The growth rate of solid tumor in all experimental groups was measured by Caliper. At the end of the experiment, whole blood was withdrawn from animals for the analysis of matrix metalloproteinase 2 and 9 activities. Liver was excised for the analysis of oxidative stress biomarkers (MDA and GSH). In addition, the expression of STAT-3, VEGF-C and TNF-α mRNA was measured in solid tumors using RT-PCR. A part of excised tissues (the right thigh muscle and solid EC) was used for estimation of nitric oxide concentration and the level of apoptotic factors (caspase-3 and granzyme-B). In addition, histological examinations were performed to confirm biochemical data.
The results obtained were statistically analyzed and can be summarized as follows:
• Marked reduction in the tumor size, and a radiosensetizing effect was observed in decreasing the tumor size of γ-irradiated-EC-bearing mice coadministered with apigenin, cryptotanshinone or both drugs, respectively with respect to untreated EC-bearing mice.

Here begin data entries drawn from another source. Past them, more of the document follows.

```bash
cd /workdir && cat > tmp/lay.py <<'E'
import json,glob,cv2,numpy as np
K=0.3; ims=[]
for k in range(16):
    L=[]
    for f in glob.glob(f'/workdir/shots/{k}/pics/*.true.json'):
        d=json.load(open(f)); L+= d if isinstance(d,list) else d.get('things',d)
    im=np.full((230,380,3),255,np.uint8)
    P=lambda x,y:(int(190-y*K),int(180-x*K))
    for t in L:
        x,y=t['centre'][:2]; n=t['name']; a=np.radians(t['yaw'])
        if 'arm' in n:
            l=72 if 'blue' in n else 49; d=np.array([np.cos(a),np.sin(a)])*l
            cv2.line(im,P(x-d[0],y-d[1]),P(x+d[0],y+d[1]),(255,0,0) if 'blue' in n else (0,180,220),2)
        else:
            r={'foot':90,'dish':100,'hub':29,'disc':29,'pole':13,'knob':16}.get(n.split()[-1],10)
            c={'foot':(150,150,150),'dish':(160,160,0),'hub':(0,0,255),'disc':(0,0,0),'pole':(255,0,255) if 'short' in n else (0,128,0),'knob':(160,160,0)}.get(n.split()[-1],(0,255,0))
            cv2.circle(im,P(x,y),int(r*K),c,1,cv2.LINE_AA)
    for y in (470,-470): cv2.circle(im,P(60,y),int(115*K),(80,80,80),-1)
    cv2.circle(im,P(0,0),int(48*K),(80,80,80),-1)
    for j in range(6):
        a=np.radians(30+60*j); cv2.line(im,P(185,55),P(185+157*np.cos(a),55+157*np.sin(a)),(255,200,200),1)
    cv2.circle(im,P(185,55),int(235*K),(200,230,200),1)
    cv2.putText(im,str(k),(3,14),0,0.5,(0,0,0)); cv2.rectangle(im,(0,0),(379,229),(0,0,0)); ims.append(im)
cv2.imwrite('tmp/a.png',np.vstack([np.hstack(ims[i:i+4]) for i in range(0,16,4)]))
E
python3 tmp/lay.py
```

• Exposure of EC-bearing mice to γ-irradiation either alone or along with apigenin or cryptotanshinone treatment produced a significant downregulation in the expression of tumor STAT3, VEGF-C and TNF-α gene. where the three treatment modalities caused the most pronounced downregulation in the expression of these genes compared to untreated EC-bearing mice.
• Whole body γ-irradiation of EC-bearing mice either alone or along with apigenin or cryptotanshinone treatments produced a significant decrease in the activity of MMP-2 and -9 with respect to untreated EC-bearing mice.
• Treatment of EC-bearing mice with apigenin, cryptotanshinone or both compounds, either alone or in combination with γ-irradiation resulted in a significant suppression of tumor nitric oxide level which is associated with sharp increase in caspase-3 and granzyme-B levels, compared to untreated EC-bearing mice.
• Treatment with apigenin and/or cryptotanshinone of EC-bearing mice and those irradiated neutralized the changes induced in hepatic redox status, is demonstrated by reducing LPO and increasing hepatic glutathione, with respect to untreated EC-bearing mice.
Concomitant with the improvement of biochemical markers, the histological finding in tissues (right thigh muscle and solid EC) showed an ameliorative effect of AP and CPT.
According to the obtained results it could be concluded that Ap and CPT may be used as potential therapeutic agents for cancer for reducing tumor neovascularisation in order to suppress tumor growth and metastasis via enhancing the sensitivity of tumor cells to ionizing radiation in addition to the protection of normal cells against harmful effects of radiation and chemotherapeutic toxicity.